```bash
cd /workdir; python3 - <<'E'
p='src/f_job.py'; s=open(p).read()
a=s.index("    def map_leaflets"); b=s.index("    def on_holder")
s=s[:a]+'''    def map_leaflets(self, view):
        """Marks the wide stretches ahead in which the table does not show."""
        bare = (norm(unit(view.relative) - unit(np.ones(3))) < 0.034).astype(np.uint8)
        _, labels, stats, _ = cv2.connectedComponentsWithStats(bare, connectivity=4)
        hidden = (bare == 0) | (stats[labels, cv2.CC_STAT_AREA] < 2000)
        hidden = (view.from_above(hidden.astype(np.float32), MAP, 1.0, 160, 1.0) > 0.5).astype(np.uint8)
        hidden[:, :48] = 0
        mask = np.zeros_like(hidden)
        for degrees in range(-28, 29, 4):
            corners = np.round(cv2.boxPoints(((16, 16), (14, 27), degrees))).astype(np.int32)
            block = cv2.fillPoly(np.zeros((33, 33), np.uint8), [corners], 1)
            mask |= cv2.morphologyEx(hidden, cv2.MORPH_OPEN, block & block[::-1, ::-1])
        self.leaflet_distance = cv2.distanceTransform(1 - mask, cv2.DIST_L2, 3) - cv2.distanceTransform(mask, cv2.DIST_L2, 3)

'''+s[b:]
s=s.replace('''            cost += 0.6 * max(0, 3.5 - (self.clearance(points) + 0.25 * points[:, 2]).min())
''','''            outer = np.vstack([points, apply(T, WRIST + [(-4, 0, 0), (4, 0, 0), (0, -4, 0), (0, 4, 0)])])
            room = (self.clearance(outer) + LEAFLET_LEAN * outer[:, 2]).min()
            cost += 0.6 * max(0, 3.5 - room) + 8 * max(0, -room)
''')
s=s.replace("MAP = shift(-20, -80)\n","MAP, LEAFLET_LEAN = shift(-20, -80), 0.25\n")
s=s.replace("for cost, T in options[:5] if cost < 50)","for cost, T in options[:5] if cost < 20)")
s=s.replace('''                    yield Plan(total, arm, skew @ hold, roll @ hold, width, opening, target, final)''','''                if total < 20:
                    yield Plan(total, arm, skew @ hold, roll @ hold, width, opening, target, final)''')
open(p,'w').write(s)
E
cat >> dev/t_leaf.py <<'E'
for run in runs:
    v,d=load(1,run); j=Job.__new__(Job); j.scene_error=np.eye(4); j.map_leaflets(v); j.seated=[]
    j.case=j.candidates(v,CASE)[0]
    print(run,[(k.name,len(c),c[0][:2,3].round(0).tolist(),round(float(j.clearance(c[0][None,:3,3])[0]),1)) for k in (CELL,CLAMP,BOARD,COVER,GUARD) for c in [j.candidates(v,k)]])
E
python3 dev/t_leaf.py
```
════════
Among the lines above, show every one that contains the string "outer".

''','''            outer = np.vstack([points, apply(T, WRIST + [(-4, 0, 0), (4, 0, 0), (0, -4, 0), (0, 4, 0)])])
            room = (self.clearance(outer) + LEAFLET_LEAN * outer[:, 2]).min()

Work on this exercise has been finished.